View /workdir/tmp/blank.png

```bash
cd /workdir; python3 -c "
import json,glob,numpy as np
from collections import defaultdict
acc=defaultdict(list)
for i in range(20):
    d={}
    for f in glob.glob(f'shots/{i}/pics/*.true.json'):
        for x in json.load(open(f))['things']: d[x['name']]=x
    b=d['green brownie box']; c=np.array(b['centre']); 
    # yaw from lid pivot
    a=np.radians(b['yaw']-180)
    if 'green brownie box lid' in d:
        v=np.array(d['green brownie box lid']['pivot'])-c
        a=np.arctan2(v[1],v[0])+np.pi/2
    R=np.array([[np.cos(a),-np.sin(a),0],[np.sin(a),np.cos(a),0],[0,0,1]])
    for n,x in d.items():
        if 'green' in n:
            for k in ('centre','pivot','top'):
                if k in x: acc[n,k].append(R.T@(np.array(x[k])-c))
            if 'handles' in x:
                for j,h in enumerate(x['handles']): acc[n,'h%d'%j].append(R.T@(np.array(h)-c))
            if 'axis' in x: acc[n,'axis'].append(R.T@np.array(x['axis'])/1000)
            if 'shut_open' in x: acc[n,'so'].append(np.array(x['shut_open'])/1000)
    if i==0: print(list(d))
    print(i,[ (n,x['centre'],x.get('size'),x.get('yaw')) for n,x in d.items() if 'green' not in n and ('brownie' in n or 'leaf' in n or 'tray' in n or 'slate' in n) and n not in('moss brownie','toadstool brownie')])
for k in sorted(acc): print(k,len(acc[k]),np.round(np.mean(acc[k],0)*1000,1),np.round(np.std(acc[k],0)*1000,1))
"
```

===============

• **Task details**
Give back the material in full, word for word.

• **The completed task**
View /workdir/tmp/blank.png

```bash
cd /workdir; python3 -c "
import json,glob,numpy as np
from collections import defaultdict
acc=defaultdict(list)
for i in range(20):
    d={}
    for f in glob.glob(f'shots/{i}/pics/*.true.json'):
        for x in json.load(open(f))['things']: d[x['name']]=x
    b=d['green brownie box']; c=np.array(b['centre']); 
    # yaw from lid pivot
    a=np.radians(b['yaw']-180)
    if 'green brownie box lid' in d:
        v=np.array(d['green brownie box lid']['pivot'])-c
        a=np.arctan2(v[1],v[0])+np.pi/2
    R=np.array([[np.cos(a),-np.sin(a),0],[np.sin(a),np.cos(a),0],[0,0,1]])
    for n,x in d.items():
        if 'green' in n:
            for k in ('centre','pivot','top'):
                if k in x: acc[n,k].append(R.T@(np.array(x[k])-c))
            if 'handles' in x:
                for j,h in enumerate(x['handles']): acc[n,'h%d'%j].append(R.T@(np.array(h)-c))
            if 'axis' in x: acc[n,'axis'].append(R.T@np.array(x['axis'])/1000)
            if 'shut_open' in x: acc[n,'so'].append(np.array(x['shut_open'])/1000)
    if i==0: print(list(d))
    print(i,[ (n,x['centre'],x.get('size'),x.get('yaw')) for n,x in d.items() if 'green' not in n and ('brownie' in n or 'leaf' in n or 'tray' in n or 'slate' in n) and n not in('moss brownie','toadstool brownie')])
for k in sorted(acc): print(k,len(acc[k]),np.round(np.mean(acc[k],0)*1000,1),np.round(np.std(acc[k],0)*1000,1))
"
```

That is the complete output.